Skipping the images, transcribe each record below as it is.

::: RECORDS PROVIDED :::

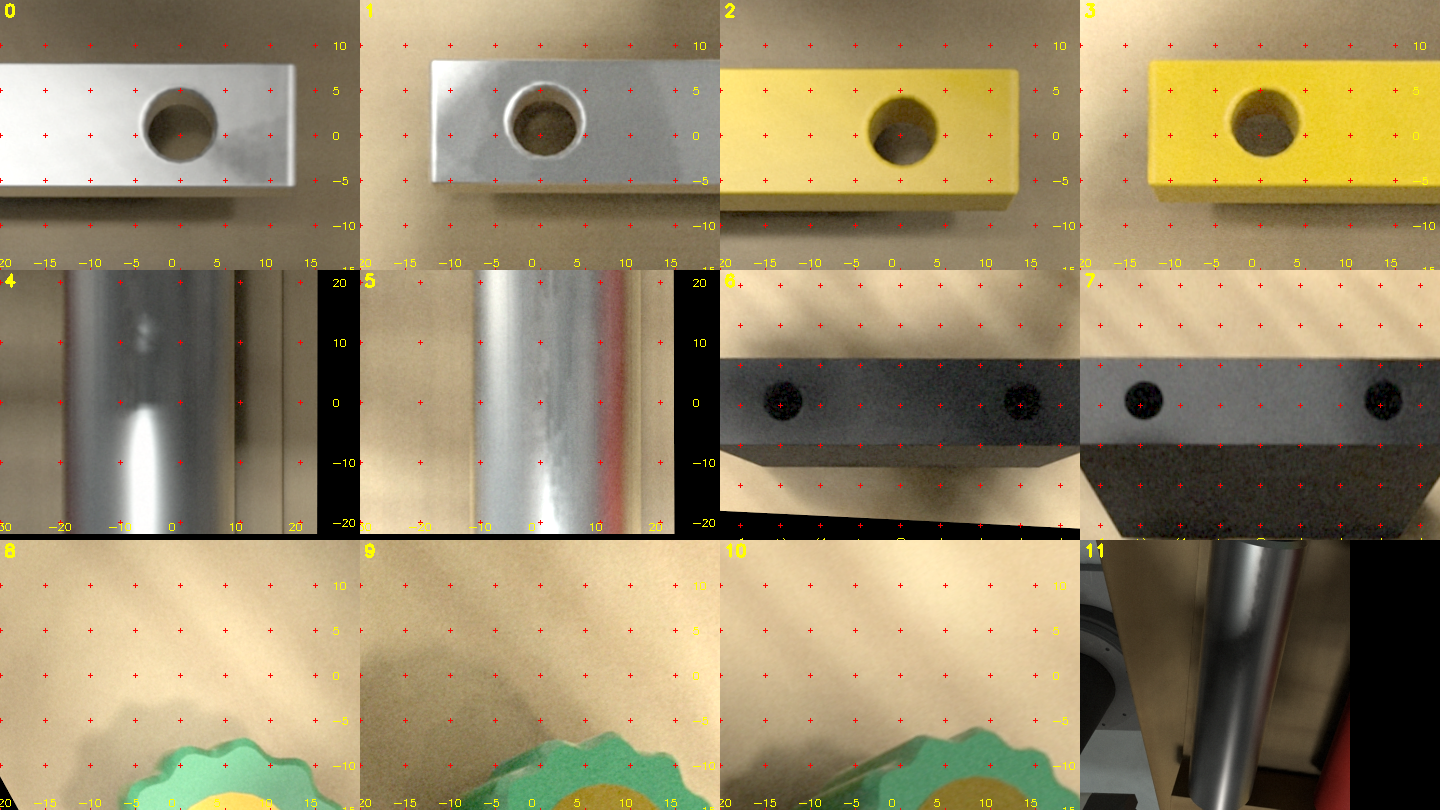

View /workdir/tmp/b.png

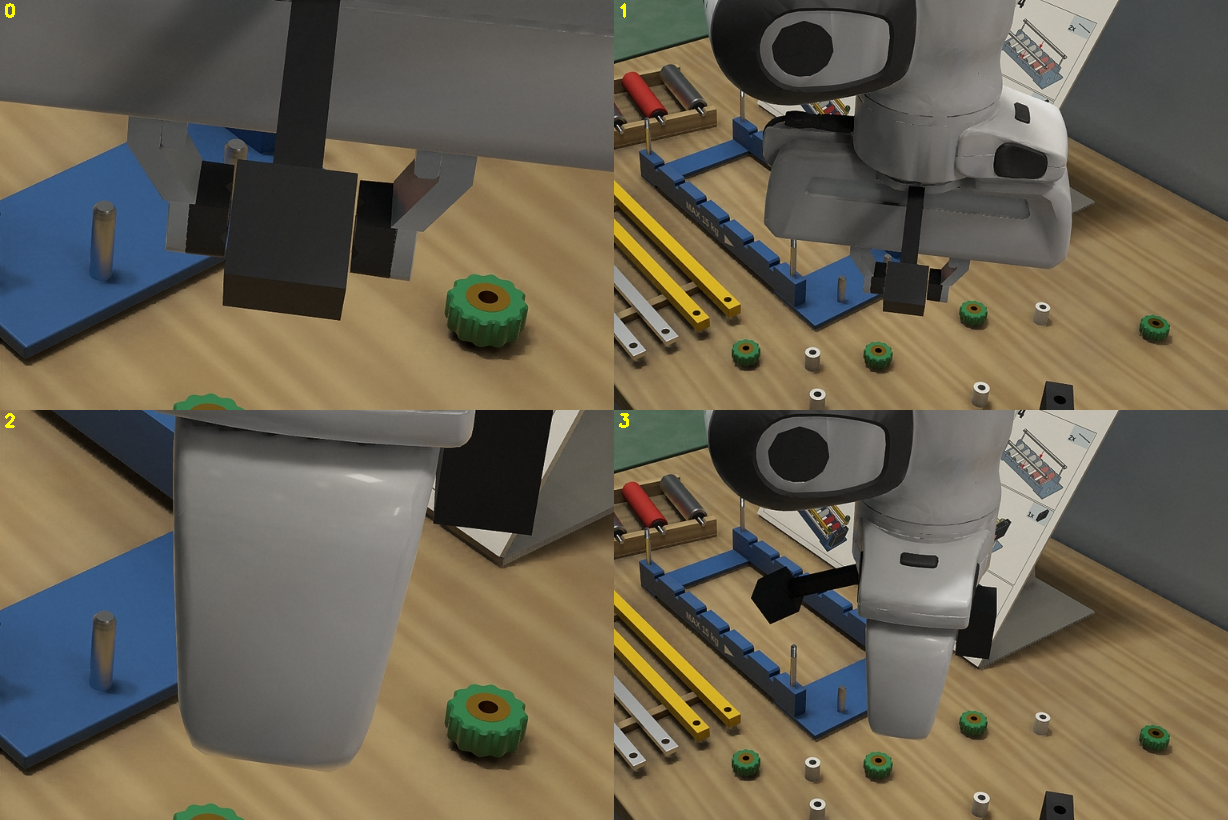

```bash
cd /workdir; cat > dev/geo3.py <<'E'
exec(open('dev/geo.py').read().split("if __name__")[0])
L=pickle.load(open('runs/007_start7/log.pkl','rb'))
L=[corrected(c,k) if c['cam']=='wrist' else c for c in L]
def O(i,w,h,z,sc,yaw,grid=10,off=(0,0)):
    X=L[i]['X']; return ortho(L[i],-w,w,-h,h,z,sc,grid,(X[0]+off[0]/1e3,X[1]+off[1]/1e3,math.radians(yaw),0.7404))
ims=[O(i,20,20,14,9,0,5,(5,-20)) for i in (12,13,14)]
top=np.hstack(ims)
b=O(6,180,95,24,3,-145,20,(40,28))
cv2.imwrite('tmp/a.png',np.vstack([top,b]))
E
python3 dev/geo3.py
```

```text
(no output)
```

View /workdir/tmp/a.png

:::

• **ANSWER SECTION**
View /workdir/tmp/b.png


```bash
cd /workdir; cat > dev/geo3.py <<'E'
exec(open('dev/geo.py').read().split("if __name__")[0])
L=pickle.load(open('runs/007_start7/log.pkl','rb'))
L=[corrected(c,k) if c['cam']=='wrist' else c for c in L]
def O(i,w,h,z,sc,yaw,grid=10,off=(0,0)):
    X=L[i]['X']; return ortho(L[i],-w,w,-h,h,z,sc,grid,(X[0]+off[0]/1e3,X[1]+off[1]/1e3,math.radians(yaw),0.7404))
ims=[O(i,20,20,14,9,0,5,(5,-20)) for i in (12,13,14)]
top=np.hstack(ims)
b=O(6,180,95,24,3,-145,20,(40,28))
cv2.imwrite('tmp/a.png',np.vstack([top,b]))
E
python3 dev/geo3.py
```

```text
(no output)
```

View /workdir/tmp/a.png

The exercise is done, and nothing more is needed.